The IDF has bolstered forces in northern Israel amid fears that the Lebanon-based Hezbollah terror group will open up a second front in the war triggered by last weekend’s unprecedented Hamas assault from the Gaza Strip.

War erupted after Hamas’s October 7 massacre, which saw more than 1,500 terrorists burst across the border into Israel from the Gaza Strip by land, air and sea, killing over 1,300 people and seizing 150-200 hostages of all ages under the cover of a deluge of thousands of rockets fired at Israeli towns and cities. The vast majority of those killed as gunmen rampaged through border communities were civilians — men, women, children and the elderly.

Residents of communities near the Gaza border have also already been evacuated amid the fighting.

Smoke rises from Israeli shelling on the outskirts of the Lebanese village of Kfar Chouba, Lebanon, Oct. 14, 2023. (AP Photo/Mohammed Zaatari)

With alert levels high, Hezbollah said Friday it would be “fully prepared” to join its Palestinian ally Hamas in the war against Israel when the time is right.

Iran has also issued threats of a wider confrontation.

The United States has sent a second carrier strike group, the USS Dwight D. Eisenhower, to the Eastern Mediterranean, where, according to US Defense Secretary Lloyd Austin, it will join the Gerald R. Ford carrier strike group “as part of our effort to deter hostile actions against Israel or any efforts toward widening this war following Hamas’s attack on Israel.”
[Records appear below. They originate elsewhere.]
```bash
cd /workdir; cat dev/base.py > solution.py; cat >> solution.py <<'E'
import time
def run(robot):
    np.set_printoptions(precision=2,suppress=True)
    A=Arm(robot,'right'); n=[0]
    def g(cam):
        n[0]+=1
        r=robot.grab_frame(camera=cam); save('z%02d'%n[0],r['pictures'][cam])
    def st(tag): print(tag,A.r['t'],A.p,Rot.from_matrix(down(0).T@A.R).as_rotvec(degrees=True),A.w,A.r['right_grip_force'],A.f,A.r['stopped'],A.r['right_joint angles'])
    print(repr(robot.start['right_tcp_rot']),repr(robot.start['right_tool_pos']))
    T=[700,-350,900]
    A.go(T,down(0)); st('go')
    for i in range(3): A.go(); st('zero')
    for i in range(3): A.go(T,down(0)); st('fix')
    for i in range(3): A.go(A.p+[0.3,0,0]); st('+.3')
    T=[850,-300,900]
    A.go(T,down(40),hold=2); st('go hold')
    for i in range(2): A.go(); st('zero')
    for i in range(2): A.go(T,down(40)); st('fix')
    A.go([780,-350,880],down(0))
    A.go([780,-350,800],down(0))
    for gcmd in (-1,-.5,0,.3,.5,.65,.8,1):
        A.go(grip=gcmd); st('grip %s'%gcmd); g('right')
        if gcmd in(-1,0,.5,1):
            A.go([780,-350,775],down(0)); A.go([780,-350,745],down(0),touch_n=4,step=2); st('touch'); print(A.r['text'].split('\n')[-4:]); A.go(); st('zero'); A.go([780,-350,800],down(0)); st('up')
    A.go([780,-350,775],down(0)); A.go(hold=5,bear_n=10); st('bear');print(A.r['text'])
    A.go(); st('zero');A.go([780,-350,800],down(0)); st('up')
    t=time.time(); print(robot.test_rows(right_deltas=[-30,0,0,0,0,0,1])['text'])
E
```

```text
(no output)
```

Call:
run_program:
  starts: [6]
Israel has retaliated for the unprecedented Hamas assault by striking the terror group’s targets in the Gaza Strip, saying it aims to destroy Hamas and will target anywhere Hamas operates. This weekend it urged civilians to evacuate the northern Gaza area. Some 2,600 people have been killed in the strikes on Gaza, according to the Hamas-run health ministry. The IDF also said it has killed some 1,500 terrorists inside Israel.